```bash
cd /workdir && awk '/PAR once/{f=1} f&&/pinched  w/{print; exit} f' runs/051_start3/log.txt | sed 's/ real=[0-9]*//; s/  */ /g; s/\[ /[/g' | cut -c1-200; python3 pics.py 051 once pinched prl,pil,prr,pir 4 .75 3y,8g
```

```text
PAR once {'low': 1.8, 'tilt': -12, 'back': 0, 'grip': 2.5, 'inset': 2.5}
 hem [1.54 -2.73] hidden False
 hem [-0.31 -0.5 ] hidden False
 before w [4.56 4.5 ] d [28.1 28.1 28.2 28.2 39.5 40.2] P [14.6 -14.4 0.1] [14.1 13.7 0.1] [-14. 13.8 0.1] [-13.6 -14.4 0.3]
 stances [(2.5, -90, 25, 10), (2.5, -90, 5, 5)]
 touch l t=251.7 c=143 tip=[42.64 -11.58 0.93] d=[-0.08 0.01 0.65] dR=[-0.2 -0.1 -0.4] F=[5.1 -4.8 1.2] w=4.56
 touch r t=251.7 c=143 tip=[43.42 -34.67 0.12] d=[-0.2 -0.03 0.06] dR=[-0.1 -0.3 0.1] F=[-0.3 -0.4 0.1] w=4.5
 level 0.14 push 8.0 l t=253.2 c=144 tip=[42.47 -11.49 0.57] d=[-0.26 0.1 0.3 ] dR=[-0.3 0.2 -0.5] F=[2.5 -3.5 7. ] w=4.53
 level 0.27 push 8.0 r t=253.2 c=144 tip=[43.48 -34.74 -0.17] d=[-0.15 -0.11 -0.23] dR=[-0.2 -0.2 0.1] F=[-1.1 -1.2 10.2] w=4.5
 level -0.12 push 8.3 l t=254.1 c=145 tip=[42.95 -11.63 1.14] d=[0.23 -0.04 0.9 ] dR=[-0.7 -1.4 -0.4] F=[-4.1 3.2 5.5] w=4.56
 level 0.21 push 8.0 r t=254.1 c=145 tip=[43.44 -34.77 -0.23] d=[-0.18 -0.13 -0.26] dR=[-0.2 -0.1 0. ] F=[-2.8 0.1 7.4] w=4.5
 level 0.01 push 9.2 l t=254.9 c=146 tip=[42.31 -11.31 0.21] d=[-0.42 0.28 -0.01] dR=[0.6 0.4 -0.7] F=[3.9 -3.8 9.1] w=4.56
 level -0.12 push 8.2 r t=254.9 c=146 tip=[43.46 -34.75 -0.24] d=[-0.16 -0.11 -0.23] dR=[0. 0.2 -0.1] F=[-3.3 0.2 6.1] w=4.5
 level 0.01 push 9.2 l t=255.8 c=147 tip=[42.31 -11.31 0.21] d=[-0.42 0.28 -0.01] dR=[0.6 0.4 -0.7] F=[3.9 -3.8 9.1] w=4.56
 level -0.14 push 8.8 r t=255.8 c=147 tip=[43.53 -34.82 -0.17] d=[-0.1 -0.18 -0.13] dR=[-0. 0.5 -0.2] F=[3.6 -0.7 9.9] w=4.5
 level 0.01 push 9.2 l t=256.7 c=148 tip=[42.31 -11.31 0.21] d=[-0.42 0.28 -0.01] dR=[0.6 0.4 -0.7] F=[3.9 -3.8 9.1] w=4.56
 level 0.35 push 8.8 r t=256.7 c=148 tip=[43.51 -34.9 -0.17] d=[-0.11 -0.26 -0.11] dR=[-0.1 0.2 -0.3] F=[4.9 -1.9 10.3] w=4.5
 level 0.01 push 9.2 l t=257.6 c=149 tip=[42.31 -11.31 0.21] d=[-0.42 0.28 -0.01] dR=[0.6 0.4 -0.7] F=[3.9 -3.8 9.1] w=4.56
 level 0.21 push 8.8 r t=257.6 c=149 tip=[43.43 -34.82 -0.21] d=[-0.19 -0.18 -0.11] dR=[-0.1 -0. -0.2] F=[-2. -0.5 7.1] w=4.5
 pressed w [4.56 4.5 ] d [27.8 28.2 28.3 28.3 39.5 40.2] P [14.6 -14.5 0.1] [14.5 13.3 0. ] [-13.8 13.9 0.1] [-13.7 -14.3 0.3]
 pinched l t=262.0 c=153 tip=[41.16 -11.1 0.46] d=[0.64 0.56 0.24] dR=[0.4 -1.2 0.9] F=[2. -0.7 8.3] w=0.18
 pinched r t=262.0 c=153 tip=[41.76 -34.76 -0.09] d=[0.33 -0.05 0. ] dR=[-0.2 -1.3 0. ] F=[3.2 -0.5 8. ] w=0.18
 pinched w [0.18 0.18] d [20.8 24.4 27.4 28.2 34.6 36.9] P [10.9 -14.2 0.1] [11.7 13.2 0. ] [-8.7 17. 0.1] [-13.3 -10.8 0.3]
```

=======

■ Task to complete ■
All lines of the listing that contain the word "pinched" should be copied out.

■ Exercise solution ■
cd /workdir && awk '/PAR once/{f=1} f&&/pinched  w/{print; exit} f' runs/051_start3/log.txt | sed 's/ real=[0-9]*//; s/  */ /g; s/\[ /[/g' | cut -c1-200; python3 pics.py 051 once pinched prl,pil,prr,pir 4 .75 3y,8g
 pinched l t=262.0 c=153 tip=[41.16 -11.1 0.46] d=[0.64 0.56 0.24] dR=[0.4 -1.2 0.9] F=[2. -0.7 8.3] w=0.18
 pinched r t=262.0 c=153 tip=[41.76 -34.76 -0.09] d=[0.33 -0.05 0. ] dR=[-0.2 -1.3 0. ] F=[3.2 -0.5 8. ] w=0.18
 pinched w [0.18 0.18] d [20.8 24.4 27.4 28.2 34.6 36.9] P [10.9 -14.2 0.1] [11.7 13.2 0. ] [-8.7 17. 0.1] [-13.3 -10.8 0.3]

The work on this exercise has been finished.